322. Dr. Franklin (_Memoirs_, i. 199) says:--'Human felicity is produced
not so much by great pieces of good fortune that seldom happen as by
little advantages that occur every day.'

[1286] Boswell wrote the next day:--'We sat till between two and three.
He took me by the hand cordially, and said, "My dear Boswell, I love you
very much." Now Temple, can I help indulging vanity?' _Letters of
Boswell_, p. 27. Fourteen years later Boswell was afraid that he kept
Johnson too late up. 'No, Sir,' said he, 'I don't care though I sit all
night with you.' _Post_, Sept. 23, 1777. See also _post_, April 7, 1779,
where Johnson, speaking of these early days, said to Boswell, 'it was
not the _wine_ that made your head ache, but the sense that I put
into it.'

[1287] Tuesday was the 19th.

[1288] 'The elder brother of the first Lord Rokeby, called long Sir
Thomas Robinson, on account of his height, and to distinguish him from
Sir Thomas Robinson, first Lord Grantham.
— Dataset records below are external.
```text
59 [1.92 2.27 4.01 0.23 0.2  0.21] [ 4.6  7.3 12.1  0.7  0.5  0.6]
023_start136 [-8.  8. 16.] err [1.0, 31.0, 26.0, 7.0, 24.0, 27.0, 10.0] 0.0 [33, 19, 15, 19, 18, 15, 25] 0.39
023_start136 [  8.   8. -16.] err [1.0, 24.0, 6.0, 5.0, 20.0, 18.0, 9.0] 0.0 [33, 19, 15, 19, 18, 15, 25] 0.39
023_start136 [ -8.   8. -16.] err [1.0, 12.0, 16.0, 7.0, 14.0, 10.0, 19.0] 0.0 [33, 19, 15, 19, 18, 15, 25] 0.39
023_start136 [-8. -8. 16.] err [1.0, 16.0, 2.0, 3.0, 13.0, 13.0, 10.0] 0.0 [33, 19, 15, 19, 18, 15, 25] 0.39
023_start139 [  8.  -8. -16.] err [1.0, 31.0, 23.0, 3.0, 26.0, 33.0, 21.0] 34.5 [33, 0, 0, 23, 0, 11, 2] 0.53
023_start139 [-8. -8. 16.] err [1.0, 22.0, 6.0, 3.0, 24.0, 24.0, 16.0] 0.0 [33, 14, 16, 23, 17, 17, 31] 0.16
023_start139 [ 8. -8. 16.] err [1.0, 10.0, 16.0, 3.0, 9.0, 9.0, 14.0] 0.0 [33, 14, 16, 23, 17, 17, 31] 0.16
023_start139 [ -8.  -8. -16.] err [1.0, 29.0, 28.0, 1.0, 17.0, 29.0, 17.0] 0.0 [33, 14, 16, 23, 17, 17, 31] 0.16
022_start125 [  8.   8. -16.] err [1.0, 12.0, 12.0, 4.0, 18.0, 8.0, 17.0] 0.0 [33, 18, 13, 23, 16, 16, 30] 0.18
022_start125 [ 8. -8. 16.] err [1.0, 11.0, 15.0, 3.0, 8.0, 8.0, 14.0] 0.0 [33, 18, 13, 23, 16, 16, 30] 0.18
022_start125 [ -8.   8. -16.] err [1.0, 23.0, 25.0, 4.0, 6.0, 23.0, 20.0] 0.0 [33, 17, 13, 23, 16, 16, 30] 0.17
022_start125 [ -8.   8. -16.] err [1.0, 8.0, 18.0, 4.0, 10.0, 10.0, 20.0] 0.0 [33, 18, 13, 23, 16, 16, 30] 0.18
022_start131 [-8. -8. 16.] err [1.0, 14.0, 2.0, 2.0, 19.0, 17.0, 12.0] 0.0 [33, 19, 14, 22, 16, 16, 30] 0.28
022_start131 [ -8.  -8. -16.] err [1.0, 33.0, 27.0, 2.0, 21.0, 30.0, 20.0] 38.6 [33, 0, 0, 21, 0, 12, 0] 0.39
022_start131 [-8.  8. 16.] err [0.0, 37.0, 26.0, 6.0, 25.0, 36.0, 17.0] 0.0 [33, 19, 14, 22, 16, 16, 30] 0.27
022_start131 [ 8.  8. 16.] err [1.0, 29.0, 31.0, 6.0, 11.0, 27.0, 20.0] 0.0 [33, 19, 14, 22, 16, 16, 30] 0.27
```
It was on his request for an
epigram that Lord Chesterfield made the distich:--

"Unlike my subject will I make my song,
It shall be witty, and it shan't be long,"

and to whom he said in his last illness, "Ah, Sir Thomas, it will be
sooner over with me than it would be with you, for I am dying by
inches." Lord Chesterfield was very short.' CROKER. Southey, writing of
Rokeby Hall, which belonged to Robinson, says that 'Long Sir Thomas
found a portrait of Richardson in the house; thinking Mr. Richardson a
very unfit personage to be suspended in effigy among lords, ladies, and
baronets, he ordered the painter to put him on the star and blue riband,
and then christened the picture Sir Robert Walpole.' Southey's _Life_,
iii. 346. See also _ante_, p. 259 note 2, and _post_, 1770, near the end
of Dr. Maxwell's _Collectanea_.

[1289] Johnson (_Works_, vi. 440) had written of Frederick the Great in
1756:--'His skill in poetry and in the French language has been loudly
praised by Voltaire, a judge without exception if his honesty were equal
to his knowledge.' Boswell, in his _Hypochondriacks_, records a
conversation that he had with Voltaire on memory:--'I asked him if he
could give me any notion of the situation of our ideas which we have
totally forgotten at the time, yet shall afterwards recollect. He
paused, meditated a little, and acknowledged his ignorance in the spirit
of a philosophical poet by repeating as a very happy allusion a passage
in Thomson's _Seasons_--"Aye," said he, "Where sleep the winds when it
is calm?"' _London Mag_. 1783, p. 157. The passage is in Thomson's
_Winter_, l. 116:--

'In what far-distant region of the sky,
Hush'd in deep silence, sleep ye when 'tis calm?'

[1290] See _post_, ii. 54, note 3.

[1291] Bernard Lintot, the father, published Pope's _Iliad_ and
_Odyssey_. Over the sale of the _Odyssey_ a quarrel arose between the
two men. Johnson's _Works_, viii. 251, 274. Lintot is attacked in the
_Dunciad_, i. 40 and ii. 53; He was High-Sheriff for Sussex in 1736--the
year of his death. _Gent. Mag_. vi. 110. The son is mentioned in
Johnson's _Works_, viii. 282.

[1292] 'July 19, 1763. I was with Mr. Johnson to-day. I was in his
garret up four pair of stairs; it is very airy, commands a view of St.
Paul's and many a brick roof. He has many good books, but they are all
lying in confusion and dust.' _Letters of Boswell_, p. 30. On Good
Friday, 1764, Johnson made the following entry:--'I hope to put my rooms
in order: Disorder I have found one great cause of idleness.' On his
birth-day in the same year he wrote:--'To-morrow I purpose to regulate
my room.' _Pr. and Med_. pp. 50, 60.

[1293] See _ante_, p. 140, and _post_, under Sept. 9, 1779.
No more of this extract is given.